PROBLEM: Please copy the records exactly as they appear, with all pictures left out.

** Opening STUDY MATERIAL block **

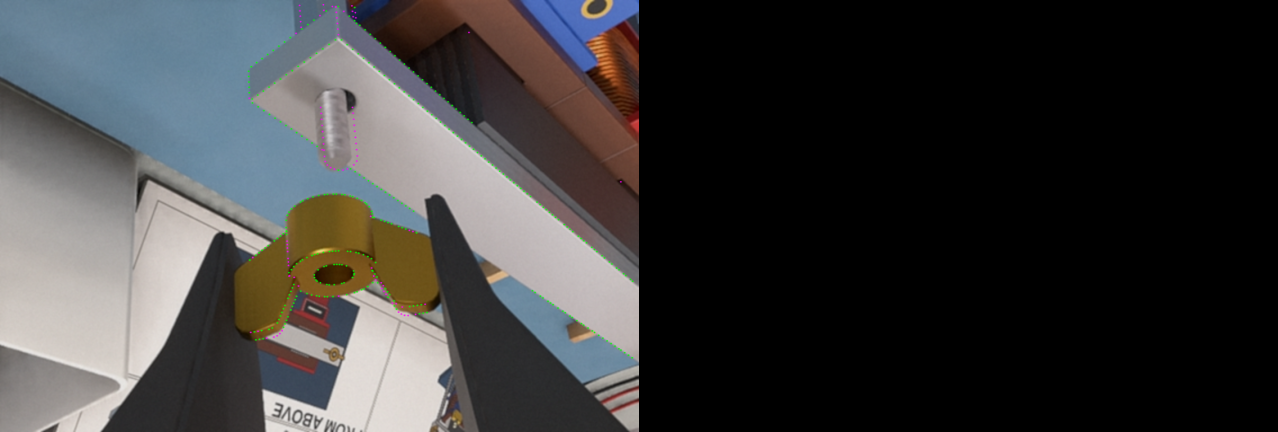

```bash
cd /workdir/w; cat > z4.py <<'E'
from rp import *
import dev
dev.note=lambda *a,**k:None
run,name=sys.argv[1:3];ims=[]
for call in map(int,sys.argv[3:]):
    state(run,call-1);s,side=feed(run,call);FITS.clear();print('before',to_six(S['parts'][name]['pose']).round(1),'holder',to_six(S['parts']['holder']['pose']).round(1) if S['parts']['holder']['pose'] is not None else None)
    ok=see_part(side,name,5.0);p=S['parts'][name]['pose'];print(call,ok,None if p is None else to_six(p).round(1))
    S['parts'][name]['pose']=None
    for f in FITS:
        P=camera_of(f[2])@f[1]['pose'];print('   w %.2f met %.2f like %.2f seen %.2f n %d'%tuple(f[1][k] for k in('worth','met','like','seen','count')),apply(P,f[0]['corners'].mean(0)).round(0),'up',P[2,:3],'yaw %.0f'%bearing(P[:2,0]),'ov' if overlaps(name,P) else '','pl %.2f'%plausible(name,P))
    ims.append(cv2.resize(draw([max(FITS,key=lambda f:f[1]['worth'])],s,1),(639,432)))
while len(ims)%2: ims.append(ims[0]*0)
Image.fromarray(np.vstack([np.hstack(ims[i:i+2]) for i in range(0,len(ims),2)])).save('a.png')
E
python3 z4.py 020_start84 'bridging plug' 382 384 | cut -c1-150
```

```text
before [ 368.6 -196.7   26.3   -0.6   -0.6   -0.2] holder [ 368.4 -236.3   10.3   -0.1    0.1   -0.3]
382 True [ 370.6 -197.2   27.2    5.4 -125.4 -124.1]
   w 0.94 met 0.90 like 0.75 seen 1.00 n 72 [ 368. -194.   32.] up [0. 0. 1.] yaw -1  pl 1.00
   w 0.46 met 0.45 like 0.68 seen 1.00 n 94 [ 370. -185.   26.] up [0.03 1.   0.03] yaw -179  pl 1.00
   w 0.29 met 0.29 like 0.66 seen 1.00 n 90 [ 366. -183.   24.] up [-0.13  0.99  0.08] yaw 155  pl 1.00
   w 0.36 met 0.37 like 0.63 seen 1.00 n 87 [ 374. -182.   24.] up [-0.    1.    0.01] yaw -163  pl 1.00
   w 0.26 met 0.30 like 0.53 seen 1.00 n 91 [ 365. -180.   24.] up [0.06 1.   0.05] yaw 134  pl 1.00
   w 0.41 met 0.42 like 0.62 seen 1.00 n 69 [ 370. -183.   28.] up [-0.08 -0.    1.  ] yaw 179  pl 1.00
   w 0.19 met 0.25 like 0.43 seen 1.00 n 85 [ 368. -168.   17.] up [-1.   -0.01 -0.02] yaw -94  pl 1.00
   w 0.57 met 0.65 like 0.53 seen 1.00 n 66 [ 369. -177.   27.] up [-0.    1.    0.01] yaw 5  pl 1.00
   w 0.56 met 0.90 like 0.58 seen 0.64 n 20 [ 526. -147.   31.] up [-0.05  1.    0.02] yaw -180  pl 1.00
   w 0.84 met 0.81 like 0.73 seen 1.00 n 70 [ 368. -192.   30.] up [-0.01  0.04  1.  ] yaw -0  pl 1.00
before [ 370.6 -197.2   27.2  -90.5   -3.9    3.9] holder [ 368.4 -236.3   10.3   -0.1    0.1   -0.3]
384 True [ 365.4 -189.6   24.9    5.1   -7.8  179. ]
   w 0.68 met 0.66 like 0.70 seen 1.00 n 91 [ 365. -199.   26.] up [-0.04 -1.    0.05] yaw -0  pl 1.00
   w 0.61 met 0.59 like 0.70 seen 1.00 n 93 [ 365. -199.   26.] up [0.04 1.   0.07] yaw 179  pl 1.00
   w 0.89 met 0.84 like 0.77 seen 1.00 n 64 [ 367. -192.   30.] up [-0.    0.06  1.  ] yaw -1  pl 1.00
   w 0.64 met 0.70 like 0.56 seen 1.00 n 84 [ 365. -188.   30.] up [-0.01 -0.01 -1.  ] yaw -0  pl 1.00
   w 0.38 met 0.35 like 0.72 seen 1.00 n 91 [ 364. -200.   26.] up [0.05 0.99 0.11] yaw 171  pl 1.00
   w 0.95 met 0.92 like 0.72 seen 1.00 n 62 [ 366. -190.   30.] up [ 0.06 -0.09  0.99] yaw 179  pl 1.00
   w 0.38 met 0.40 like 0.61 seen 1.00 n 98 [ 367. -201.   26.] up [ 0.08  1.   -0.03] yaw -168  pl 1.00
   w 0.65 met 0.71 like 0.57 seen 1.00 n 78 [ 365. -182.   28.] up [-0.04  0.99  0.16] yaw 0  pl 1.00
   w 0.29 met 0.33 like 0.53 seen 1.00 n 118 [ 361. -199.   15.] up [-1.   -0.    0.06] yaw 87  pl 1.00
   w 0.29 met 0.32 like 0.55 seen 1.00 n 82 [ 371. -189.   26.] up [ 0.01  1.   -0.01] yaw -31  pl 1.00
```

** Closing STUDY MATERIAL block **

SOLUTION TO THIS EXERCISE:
```bash
cd /workdir/w; cat > z4.py <<'E'
from rp import *
import dev
dev.note=lambda *a,**k:None
run,name=sys.argv[1:3];ims=[]
for call in map(int,sys.argv[3:]):
    state(run,call-1);s,side=feed(run,call);FITS.clear();print('before',to_six(S['parts'][name]['pose']).round(1),'holder',to_six(S['parts']['holder']['pose']).round(1) if S['parts']['holder']['pose'] is not None else None)
    ok=see_part(side,name,5.0);p=S['parts'][name]['pose'];print(call,ok,None if p is None else to_six(p).round(1))
    S['parts'][name]['pose']=None
    for f in FITS:
        P=camera_of(f[2])@f[1]['pose'];print('   w %.2f met %.2f like %.2f seen %.2f n %d'%tuple(f[1][k] for k in('worth','met','like','seen','count')),apply(P,f[0]['corners'].mean(0)).round(0),'up',P[2,:3],'yaw %.0f'%bearing(P[:2,0]),'ov' if overlaps(name,P) else '','pl %.2f'%plausible(name,P))
    ims.append(cv2.resize(draw([max(FITS,key=lambda f:f[1]['worth'])],s,1),(639,432)))
while len(ims)%2: ims.append(ims[0]*0)
Image.fromarray(np.vstack([np.hstack(ims[i:i+2]) for i in range(0,len(ims),2)])).save('a.png')
E
python3 z4.py 020_start84 'bridging plug' 382 384 | cut -c1-150
```

```text
before [ 368.6 -196.7   26.3   -0.6   -0.6   -0.2] holder [ 368.4 -236.3   10.3   -0.1    0.1   -0.3]
382 True [ 370.6 -197.2   27.2    5.4 -125.4 -124.1]
   w 0.94 met 0.90 like 0.75 seen 1.00 n 72 [ 368. -194.   32.] up [0. 0. 1.] yaw -1  pl 1.00
   w 0.46 met 0.45 like 0.68 seen 1.00 n 94 [ 370. -185.   26.] up [0.03 1.   0.03] yaw -179  pl 1.00
   w 0.29 met 0.29 like 0.66 seen 1.00 n 90 [ 366. -183.   24.] up [-0.13  0.99  0.08] yaw 155  pl 1.00
   w 0.36 met 0.37 like 0.63 seen 1.00 n 87 [ 374. -182.   24.] up [-0.    1.    0.01] yaw -163  pl 1.00
   w 0.26 met 0.30 like 0.53 seen 1.00 n 91 [ 365. -180.   24.] up [0.06 1.   0.05] yaw 134  pl 1.00
   w 0.41 met 0.42 like 0.62 seen 1.00 n 69 [ 370. -183.   28.] up [-0.08 -0.    1.  ] yaw 179  pl 1.00
   w 0.19 met 0.25 like 0.43 seen 1.00 n 85 [ 368. -168.   17.] up [-1.   -0.01 -0.02] yaw -94  pl 1.00
   w 0.57 met 0.65 like 0.53 seen 1.00 n 66 [ 369. -177.   27.] up [-0.    1.    0.01] yaw 5  pl 1.00
   w 0.56 met 0.90 like 0.58 seen 0.64 n 20 [ 526. -147.   31.] up [-0.05  1.    0.02] yaw -180  pl 1.00
   w 0.84 met 0.81 like 0.73 seen 1.00 n 70 [ 368. -192.   30.] up [-0.01  0.04  1.  ] yaw -0  pl 1.00
before [ 370.6 -197.2   27.2  -90.5   -3.9    3.9] holder [ 368.4 -236.3   10.3   -0.1    0.1   -0.3]
384 True [ 365.4 -189.6   24.9    5.1   -7.8  179. ]
   w 0.68 met 0.66 like 0.70 seen 1.00 n 91 [ 365. -199.   26.] up [-0.04 -1.    0.05] yaw -0  pl 1.00
   w 0.61 met 0.59 like 0.70 seen 1.00 n 93 [ 365. -199.   26.] up [0.04 1.   0.07] yaw 179  pl 1.00
   w 0.89 met 0.84 like 0.77 seen 1.00 n 64 [ 367. -192.   30.] up [-0.    0.06  1.  ] yaw -1  pl 1.00
   w 0.64 met 0.70 like 0.56 seen 1.00 n 84 [ 365. -188.   30.] up [-0.01 -0.01 -1.  ] yaw -0  pl 1.00
   w 0.38 met 0.35 like 0.72 seen 1.00 n 91 [ 364. -200.   26.] up [0.05 0.99 0.11] yaw 171  pl 1.00
   w 0.95 met 0.92 like 0.72 seen 1.00 n 62 [ 366. -190.   30.] up [ 0.06 -0.09  0.99] yaw 179  pl 1.00
   w 0.38 met 0.40 like 0.61 seen 1.00 n 98 [ 367. -201.   26.] up [ 0.08  1.   -0.03] yaw -168  pl 1.00
   w 0.65 met 0.71 like 0.57 seen 1.00 n 78 [ 365. -182.   28.] up [-0.04  0.99  0.16] yaw 0  pl 1.00
   w 0.29 met 0.33 like 0.53 seen 1.00 n 118 [ 361. -199.   15.] up [-1.   -0.    0.06] yaw 87  pl 1.00
   w 0.29 met 0.32 like 0.55 seen 1.00 n 82 [ 371. -189.   26.] up [ 0.01  1.   -0.01] yaw -31  pl 1.00
```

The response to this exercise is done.